RMIT is an international university of technology, design and enterprise.

RMIT’s mission is to empower people and communities to adapt and thrive across generations, with education, research and civic engagement that are applied, inclusive and impactful.

With strong industry connections forged over 135 years, collaboration with industry remains integral to RMIT’s leadership in education, applied research and the development of highly skilled, globally focused graduates.

RMIT’s three campuses in Melbourne – Melbourne City, Brunswick and Bundoora – are located on the unceded lands of the people of the Woi Wurrung and Boon Wurrung language groups of the eastern Kulin Nation. Other Victorian locations include Point Cook, Hamilton and Bendigo.

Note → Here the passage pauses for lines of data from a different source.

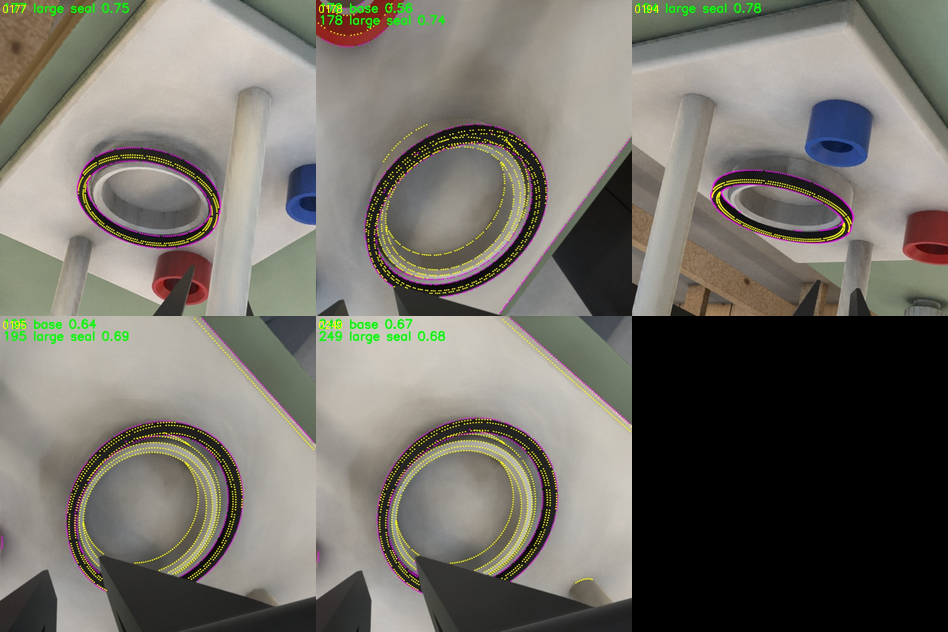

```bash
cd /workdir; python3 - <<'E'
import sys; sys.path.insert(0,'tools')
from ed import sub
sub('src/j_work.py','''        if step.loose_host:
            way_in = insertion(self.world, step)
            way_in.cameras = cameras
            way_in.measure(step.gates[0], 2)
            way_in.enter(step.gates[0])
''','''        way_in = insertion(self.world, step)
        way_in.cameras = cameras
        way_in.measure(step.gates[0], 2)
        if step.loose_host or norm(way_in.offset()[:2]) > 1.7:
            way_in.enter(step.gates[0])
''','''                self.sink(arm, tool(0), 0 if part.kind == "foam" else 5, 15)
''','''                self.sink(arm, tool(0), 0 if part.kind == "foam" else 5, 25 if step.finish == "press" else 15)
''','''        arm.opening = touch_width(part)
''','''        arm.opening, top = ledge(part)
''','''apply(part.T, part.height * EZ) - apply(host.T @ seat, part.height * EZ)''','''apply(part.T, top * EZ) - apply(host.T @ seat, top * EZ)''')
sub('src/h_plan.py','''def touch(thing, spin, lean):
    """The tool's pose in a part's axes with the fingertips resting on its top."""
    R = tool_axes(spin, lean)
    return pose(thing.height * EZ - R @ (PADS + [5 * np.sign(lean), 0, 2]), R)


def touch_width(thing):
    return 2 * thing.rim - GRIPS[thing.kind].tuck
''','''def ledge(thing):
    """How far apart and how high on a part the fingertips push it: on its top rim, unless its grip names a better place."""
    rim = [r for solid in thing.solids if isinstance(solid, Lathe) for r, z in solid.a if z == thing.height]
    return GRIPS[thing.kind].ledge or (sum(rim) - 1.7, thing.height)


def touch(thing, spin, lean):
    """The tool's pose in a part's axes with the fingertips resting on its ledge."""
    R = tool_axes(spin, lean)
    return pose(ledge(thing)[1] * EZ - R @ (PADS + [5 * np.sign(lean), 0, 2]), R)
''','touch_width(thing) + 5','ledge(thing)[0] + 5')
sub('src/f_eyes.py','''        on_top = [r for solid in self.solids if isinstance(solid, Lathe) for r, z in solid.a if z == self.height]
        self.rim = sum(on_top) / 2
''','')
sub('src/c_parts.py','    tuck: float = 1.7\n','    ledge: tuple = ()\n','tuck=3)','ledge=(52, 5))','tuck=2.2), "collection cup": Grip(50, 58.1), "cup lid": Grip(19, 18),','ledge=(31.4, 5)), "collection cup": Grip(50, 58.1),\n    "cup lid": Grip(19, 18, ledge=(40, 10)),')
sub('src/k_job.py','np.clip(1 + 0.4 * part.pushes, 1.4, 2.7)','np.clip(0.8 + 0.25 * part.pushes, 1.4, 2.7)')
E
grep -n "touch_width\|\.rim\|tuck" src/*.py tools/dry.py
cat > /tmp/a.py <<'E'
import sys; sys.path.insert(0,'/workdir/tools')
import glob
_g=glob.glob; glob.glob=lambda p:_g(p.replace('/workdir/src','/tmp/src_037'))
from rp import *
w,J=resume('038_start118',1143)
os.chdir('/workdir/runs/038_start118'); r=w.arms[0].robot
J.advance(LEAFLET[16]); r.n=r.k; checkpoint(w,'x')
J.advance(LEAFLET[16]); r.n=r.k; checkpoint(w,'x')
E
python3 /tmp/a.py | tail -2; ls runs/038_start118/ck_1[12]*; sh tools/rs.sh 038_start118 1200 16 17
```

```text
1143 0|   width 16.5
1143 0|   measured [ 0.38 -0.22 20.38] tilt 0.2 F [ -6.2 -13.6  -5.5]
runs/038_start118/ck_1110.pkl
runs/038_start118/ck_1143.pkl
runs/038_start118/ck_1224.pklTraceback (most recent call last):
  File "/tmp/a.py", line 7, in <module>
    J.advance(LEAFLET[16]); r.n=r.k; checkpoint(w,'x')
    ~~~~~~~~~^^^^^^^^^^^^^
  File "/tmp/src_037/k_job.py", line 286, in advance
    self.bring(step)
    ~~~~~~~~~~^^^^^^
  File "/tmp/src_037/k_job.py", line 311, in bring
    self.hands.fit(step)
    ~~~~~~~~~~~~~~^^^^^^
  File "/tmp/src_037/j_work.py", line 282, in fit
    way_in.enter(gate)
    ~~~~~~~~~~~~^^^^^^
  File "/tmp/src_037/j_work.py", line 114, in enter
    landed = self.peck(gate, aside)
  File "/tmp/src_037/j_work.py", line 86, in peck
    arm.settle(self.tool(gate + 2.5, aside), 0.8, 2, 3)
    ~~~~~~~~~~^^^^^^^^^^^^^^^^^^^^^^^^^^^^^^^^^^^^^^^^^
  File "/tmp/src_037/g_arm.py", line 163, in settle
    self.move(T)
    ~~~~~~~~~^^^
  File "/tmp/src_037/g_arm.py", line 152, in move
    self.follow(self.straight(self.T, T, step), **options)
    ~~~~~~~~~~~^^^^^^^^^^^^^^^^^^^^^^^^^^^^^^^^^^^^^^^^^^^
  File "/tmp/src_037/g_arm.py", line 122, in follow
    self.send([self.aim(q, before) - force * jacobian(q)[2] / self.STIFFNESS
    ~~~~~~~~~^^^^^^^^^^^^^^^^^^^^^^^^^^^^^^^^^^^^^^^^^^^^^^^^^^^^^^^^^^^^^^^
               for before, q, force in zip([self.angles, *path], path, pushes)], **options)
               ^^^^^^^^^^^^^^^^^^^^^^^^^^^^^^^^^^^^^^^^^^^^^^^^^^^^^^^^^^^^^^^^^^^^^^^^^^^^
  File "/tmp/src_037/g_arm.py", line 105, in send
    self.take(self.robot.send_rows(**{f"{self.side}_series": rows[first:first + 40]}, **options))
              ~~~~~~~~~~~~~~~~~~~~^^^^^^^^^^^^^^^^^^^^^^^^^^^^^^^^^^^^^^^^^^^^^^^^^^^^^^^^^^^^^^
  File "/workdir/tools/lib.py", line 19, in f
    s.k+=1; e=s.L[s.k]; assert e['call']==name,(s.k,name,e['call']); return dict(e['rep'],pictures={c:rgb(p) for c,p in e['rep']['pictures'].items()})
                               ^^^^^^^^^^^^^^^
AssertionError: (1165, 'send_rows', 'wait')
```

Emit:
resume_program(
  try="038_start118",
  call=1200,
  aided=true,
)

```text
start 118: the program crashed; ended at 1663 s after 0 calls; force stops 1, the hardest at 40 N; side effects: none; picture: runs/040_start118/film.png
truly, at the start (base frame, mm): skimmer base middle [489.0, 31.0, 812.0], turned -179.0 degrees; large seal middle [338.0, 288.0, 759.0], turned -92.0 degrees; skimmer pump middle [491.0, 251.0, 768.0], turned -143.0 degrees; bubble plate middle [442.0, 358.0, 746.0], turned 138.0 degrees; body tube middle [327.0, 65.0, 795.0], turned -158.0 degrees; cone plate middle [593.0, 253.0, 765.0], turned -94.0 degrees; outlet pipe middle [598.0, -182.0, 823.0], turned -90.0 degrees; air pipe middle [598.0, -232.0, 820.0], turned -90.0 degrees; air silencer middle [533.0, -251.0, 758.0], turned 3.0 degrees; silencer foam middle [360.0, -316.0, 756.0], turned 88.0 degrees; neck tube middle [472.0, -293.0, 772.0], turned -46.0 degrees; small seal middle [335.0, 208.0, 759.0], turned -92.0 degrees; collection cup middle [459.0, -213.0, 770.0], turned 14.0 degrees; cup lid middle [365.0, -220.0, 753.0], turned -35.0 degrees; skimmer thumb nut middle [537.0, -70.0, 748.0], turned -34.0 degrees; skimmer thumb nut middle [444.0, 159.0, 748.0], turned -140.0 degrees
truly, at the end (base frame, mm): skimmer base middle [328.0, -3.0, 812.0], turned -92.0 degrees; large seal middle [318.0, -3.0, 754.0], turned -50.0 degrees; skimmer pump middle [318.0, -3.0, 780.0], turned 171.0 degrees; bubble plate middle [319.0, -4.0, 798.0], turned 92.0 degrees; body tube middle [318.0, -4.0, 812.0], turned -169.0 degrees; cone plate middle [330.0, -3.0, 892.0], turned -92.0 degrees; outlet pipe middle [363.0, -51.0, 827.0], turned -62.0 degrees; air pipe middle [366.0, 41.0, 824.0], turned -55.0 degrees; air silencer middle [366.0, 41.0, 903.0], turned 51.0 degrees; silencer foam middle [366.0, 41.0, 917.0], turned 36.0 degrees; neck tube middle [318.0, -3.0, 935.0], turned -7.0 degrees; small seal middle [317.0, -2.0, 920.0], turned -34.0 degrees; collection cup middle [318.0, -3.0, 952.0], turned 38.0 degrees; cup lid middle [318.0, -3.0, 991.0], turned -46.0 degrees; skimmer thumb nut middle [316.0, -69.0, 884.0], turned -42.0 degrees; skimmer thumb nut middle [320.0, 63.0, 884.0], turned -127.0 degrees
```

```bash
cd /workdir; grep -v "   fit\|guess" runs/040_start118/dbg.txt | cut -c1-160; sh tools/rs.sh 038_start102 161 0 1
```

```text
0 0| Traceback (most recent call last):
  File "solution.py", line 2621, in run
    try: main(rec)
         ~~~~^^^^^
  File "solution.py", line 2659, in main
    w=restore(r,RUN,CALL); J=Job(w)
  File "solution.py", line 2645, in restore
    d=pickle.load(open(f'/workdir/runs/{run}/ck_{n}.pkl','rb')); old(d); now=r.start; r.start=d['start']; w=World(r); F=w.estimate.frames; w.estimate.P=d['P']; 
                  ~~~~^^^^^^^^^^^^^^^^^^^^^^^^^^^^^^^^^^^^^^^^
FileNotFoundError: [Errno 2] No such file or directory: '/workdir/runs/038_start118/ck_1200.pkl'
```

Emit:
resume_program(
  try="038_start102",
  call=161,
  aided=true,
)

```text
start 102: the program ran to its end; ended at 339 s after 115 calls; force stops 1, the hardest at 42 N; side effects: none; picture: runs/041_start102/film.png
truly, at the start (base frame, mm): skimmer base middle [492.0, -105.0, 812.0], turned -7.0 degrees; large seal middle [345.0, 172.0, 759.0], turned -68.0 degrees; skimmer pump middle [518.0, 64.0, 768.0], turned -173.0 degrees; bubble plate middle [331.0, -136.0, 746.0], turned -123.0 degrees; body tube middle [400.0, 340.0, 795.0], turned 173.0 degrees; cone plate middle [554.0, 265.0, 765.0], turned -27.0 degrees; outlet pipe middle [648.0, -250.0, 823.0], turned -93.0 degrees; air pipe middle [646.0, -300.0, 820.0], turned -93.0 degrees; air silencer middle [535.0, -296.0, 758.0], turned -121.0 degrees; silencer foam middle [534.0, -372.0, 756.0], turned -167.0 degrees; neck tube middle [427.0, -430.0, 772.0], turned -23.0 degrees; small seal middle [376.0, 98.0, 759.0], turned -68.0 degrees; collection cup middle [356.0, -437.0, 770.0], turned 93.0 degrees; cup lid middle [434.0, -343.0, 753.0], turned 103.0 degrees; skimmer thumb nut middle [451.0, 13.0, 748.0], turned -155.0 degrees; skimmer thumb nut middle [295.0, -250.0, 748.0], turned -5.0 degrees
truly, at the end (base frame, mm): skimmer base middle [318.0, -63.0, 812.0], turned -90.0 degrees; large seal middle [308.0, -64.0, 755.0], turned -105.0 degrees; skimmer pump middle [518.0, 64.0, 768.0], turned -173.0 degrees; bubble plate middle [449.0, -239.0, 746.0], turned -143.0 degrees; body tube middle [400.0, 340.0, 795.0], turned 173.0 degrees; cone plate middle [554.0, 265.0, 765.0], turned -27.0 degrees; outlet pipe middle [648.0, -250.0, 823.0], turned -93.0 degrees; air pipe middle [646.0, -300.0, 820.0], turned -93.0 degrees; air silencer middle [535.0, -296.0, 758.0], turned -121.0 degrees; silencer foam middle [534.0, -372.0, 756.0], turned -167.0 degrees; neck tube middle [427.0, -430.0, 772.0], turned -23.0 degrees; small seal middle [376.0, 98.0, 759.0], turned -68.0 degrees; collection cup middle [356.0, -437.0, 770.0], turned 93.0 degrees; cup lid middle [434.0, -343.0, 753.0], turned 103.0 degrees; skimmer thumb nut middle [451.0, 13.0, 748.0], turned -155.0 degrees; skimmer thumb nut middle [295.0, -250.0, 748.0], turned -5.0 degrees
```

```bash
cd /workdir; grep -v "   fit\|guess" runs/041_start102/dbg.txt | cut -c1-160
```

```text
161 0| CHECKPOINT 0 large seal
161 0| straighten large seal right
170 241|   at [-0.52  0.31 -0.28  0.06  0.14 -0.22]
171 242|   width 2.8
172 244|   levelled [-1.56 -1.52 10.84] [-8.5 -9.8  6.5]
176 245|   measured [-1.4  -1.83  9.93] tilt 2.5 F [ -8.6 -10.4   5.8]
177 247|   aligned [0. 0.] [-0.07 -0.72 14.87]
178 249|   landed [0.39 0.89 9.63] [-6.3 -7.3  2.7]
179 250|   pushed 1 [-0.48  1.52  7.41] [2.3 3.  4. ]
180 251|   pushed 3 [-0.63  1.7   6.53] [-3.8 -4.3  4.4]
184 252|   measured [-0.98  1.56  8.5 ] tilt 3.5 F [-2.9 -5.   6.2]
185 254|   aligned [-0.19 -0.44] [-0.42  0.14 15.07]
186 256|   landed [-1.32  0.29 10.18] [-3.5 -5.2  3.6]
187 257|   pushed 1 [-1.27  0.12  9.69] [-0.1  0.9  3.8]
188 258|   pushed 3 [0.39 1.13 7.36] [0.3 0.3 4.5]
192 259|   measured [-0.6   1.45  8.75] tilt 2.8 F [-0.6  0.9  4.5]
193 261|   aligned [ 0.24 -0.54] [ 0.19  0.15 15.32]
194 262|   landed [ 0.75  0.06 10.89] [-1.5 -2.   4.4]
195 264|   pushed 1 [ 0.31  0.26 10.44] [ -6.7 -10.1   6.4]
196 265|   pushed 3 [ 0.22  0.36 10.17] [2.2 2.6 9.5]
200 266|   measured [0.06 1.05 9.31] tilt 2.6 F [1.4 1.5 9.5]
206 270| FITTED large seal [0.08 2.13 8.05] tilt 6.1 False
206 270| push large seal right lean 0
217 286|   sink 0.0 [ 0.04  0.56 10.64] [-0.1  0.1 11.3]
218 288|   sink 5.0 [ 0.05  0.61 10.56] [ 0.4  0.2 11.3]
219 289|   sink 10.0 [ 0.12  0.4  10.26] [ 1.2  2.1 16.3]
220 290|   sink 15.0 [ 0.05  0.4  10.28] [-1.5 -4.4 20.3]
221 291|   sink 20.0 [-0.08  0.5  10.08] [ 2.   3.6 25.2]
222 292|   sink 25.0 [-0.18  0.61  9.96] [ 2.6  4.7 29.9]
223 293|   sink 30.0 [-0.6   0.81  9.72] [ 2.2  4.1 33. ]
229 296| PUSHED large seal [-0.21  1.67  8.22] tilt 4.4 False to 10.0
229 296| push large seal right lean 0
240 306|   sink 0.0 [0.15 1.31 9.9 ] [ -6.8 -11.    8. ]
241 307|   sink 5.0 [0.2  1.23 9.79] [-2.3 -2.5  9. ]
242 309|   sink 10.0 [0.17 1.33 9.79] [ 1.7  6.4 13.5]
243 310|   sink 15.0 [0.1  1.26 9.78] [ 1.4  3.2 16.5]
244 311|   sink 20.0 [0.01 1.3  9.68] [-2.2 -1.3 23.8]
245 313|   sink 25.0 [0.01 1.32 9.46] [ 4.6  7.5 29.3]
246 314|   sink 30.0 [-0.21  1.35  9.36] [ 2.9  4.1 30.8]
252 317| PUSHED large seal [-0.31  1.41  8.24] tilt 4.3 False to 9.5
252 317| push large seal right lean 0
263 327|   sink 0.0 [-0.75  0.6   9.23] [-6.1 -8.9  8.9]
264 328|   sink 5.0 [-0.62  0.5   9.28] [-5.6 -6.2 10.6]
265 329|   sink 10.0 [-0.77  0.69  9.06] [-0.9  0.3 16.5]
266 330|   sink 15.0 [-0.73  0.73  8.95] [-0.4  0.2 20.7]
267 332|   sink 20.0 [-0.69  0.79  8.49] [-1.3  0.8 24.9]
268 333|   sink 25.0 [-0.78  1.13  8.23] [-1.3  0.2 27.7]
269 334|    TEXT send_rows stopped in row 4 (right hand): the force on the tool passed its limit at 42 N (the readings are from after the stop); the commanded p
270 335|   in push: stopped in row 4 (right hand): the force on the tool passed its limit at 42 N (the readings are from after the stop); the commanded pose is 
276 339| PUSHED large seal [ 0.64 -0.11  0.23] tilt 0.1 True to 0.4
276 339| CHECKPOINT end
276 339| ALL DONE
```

RMIT is redefining its relationship in working with and supporting Aboriginal self-determination. The goal is to achieve lasting transformation by maturing values, culture, policy and structures in a way that embeds reconciliation in everything the University does. RMIT is changing its ways of knowing and working to support sustainable reconciliation and activate a relationship between Indigenous and non-Indigenous people.

As a global university, RMIT has two campuses and a language centre in Vietnam and a research and industry collaboration centre in Barcelona, Spain. RMIT also offers programs through partners in destinations including Singapore, Hong Kong, Sri Lanka and mainland China, with research and industry partnerships on every continent.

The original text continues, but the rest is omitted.